Computerworld

Unisys moves on retail aspirations

Unisys plans to offer a "vendor wholistic" approach to retail, point-of-sale and supply chain management through the release of its newly-branded SUREfire application.

Shown at the Retail Business Technology forum in Melbourne last week, the SUREfire POS application is part of Unisys' bid to be a complete retail IT provider, according to the company's Asia Pacific VP Rod Gallagher.

Interest in SUREfire, he said, is due to the POS data-collating software and the retail sector's preparation for RFID tag introduction.

"For a long time we have not had our own product to support like SUREfire, but this has been architected by true retailers in the supermarket environment; they needed transactions conducted at speed and a strong backend for pricing," Gallagher said.
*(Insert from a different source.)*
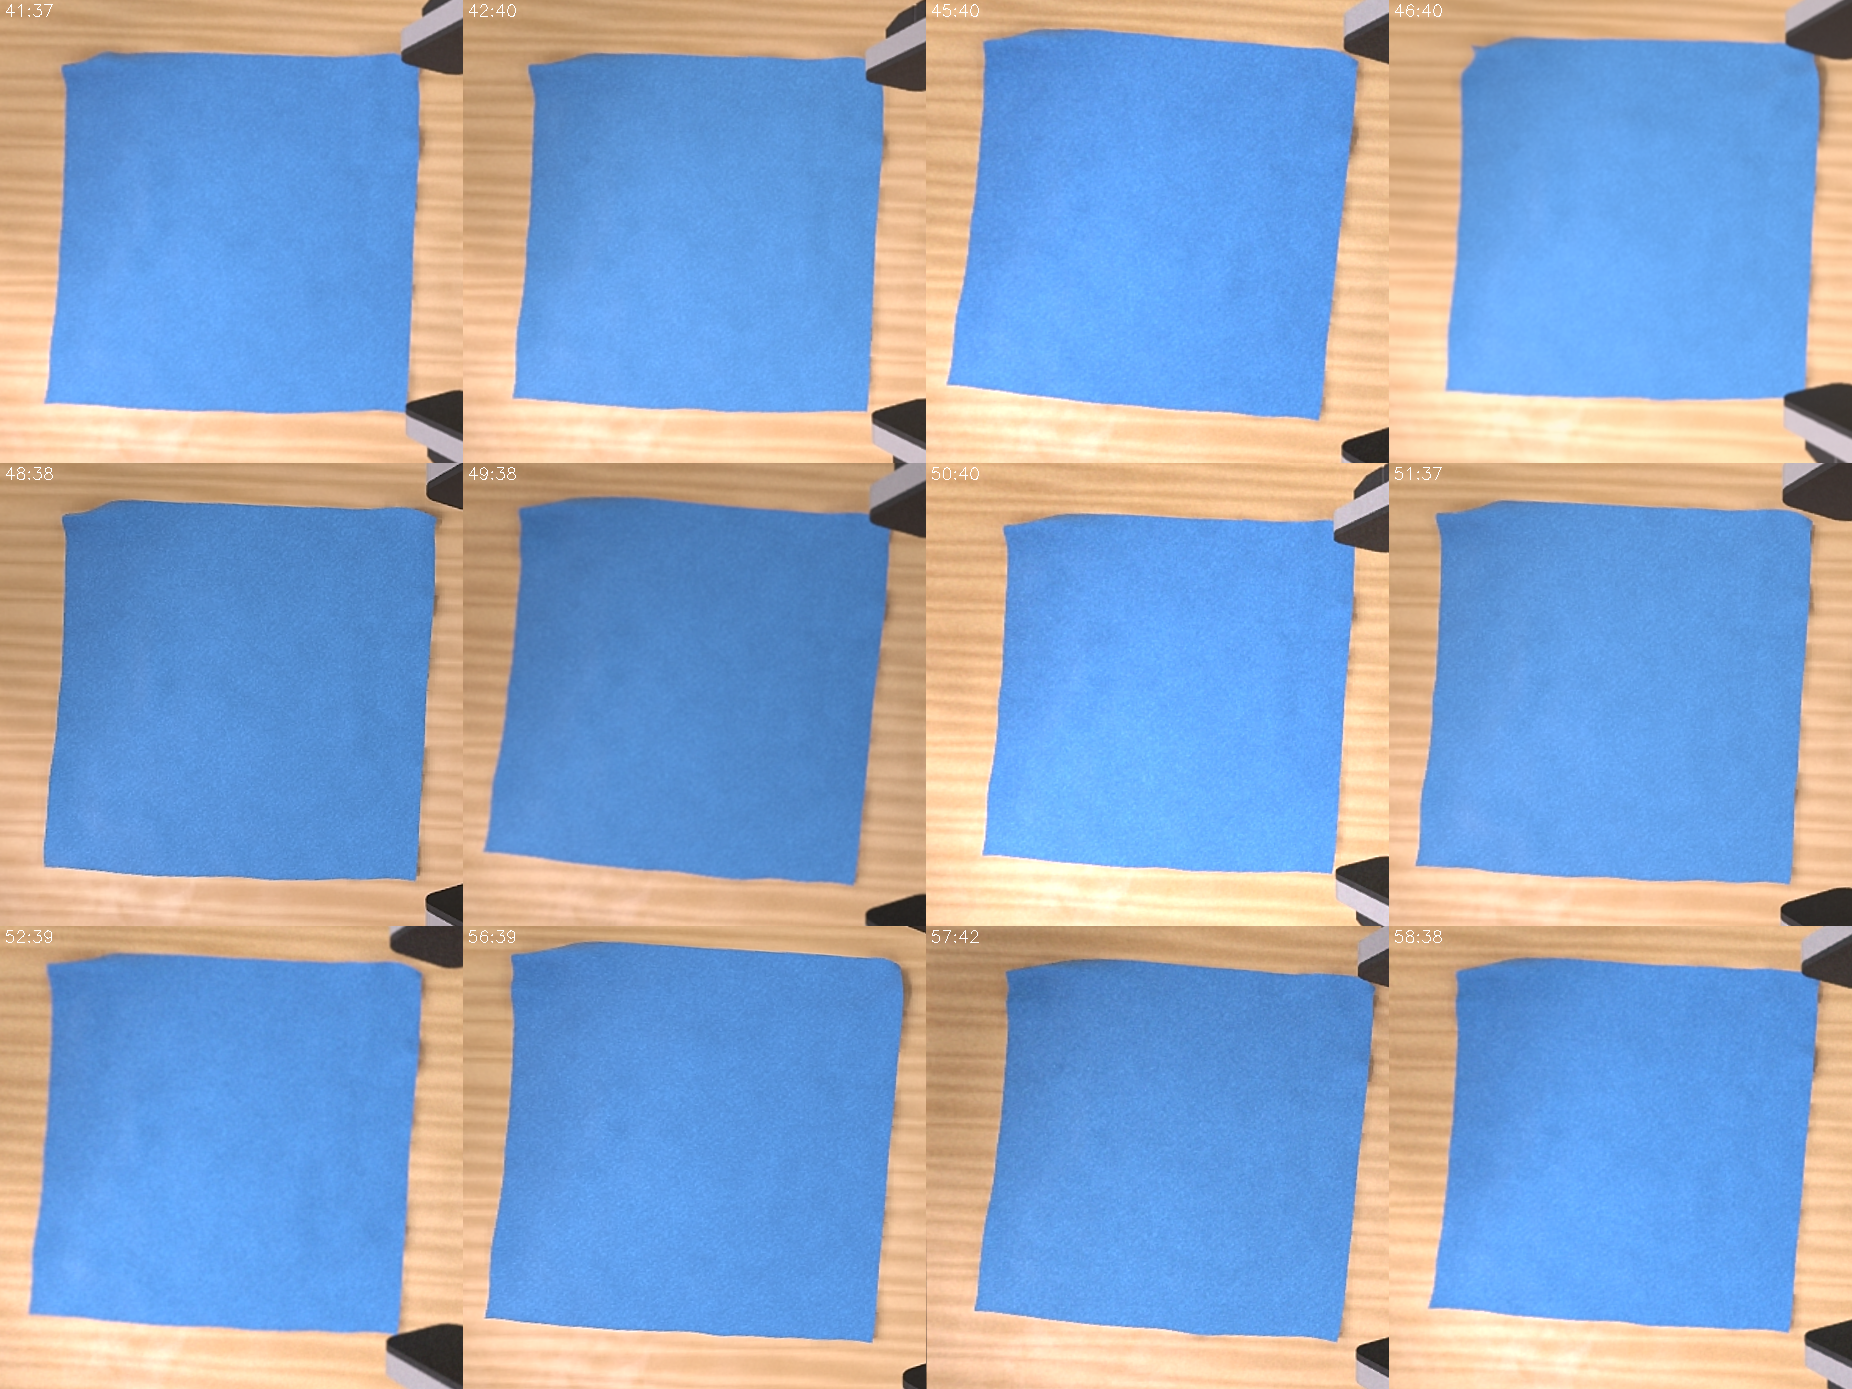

The uptake around SUREfire is due to the data-richness at point of sale, the ability to look easily at loss prevention and also the Web-enabled facility, he said.

So far, SUREfire is live in a few applications in Western Australia and New Zealand; however, the RFID-enabled application has yet to be fully deployed.

Cost of the tags, generally held to be one of the barriers to widespread implementation, is around US25 to 30cents per piece. Trials at this stage are mostly at the pallet level.

Tom Zielinski, managing partner of Unisys supply chain practice, said those companies that are in trials of RFID tags right now are thinking ahead, but should wait until not only the standards are clear, but for prices to fall.

"The retail system is heading to an autonomous system, and the vision of a general manager of a supermarket on a golf course checking sales figures on a PDA is a possibility today," Zielinski said adding that Unisys is putting an ecosystem in place before RFID tags reach normal barcode pricing.

"The self-checkout and whole equation of mobility will make retail the place to be in five years."